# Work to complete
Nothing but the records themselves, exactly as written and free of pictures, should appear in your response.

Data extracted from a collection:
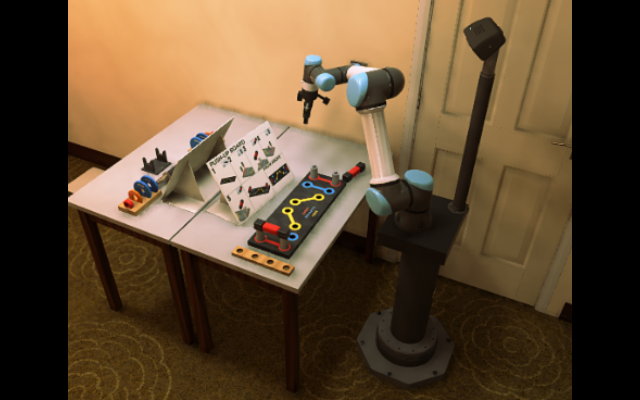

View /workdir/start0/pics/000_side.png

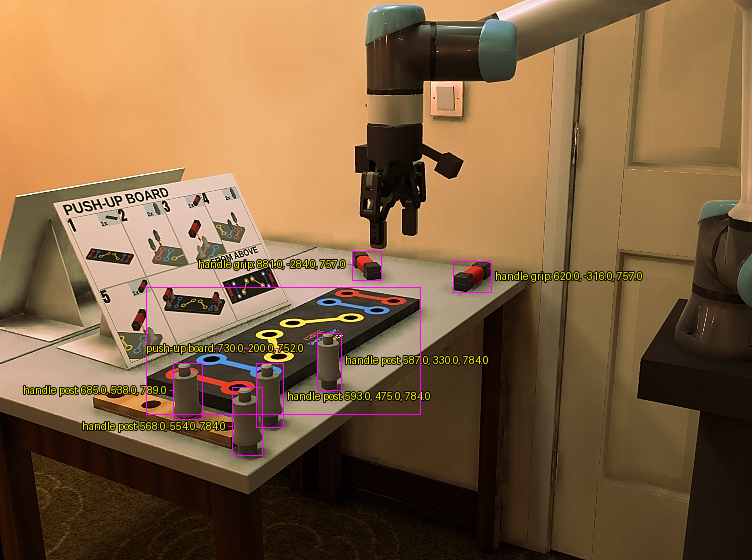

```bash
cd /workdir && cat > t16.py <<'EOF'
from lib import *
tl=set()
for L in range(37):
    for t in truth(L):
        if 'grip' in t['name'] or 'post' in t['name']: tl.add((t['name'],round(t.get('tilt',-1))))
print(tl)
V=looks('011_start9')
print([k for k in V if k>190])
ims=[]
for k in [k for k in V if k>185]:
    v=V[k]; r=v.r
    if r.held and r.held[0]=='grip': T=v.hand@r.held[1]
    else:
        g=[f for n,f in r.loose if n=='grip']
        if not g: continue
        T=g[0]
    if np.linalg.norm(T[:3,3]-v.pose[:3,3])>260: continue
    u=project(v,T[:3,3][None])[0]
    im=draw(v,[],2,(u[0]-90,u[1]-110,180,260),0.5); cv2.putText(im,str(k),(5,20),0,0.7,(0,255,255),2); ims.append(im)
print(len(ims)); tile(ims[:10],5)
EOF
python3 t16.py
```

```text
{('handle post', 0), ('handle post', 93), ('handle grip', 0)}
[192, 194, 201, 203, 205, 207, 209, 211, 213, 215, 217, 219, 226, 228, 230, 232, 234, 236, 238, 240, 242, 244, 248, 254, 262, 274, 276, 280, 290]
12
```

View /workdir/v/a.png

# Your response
View /workdir/start0/pics/000_side.png


```bash
cd /workdir && cat > t16.py <<'EOF'
from lib import *
tl=set()
for L in range(37):
    for t in truth(L):
        if 'grip' in t['name'] or 'post' in t['name']: tl.add((t['name'],round(t.get('tilt',-1))))
print(tl)
V=looks('011_start9')
print([k for k in V if k>190])
ims=[]
for k in [k for k in V if k>185]:
    v=V[k]; r=v.r
    if r.held and r.held[0]=='grip': T=v.hand@r.held[1]
    else:
        g=[f for n,f in r.loose if n=='grip']
        if not g: continue
        T=g[0]
    if np.linalg.norm(T[:3,3]-v.pose[:3,3])>260: continue
    u=project(v,T[:3,3][None])[0]
    im=draw(v,[],2,(u[0]-90,u[1]-110,180,260),0.5); cv2.putText(im,str(k),(5,20),0,0.7,(0,255,255),2); ims.append(im)
print(len(ims)); tile(ims[:10],5)
EOF
python3 t16.py
```

```text
{('handle post', 0), ('handle post', 93), ('handle grip', 0)}
[192, 194, 201, 203, 205, 207, 209, 211, 213, 215, 217, 219, 226, 228, 230, 232, 234, 236, 238, 240, 242, 244, 248, 254, 262, 274, 276, 280, 290]
12
```

View /workdir/v/a.png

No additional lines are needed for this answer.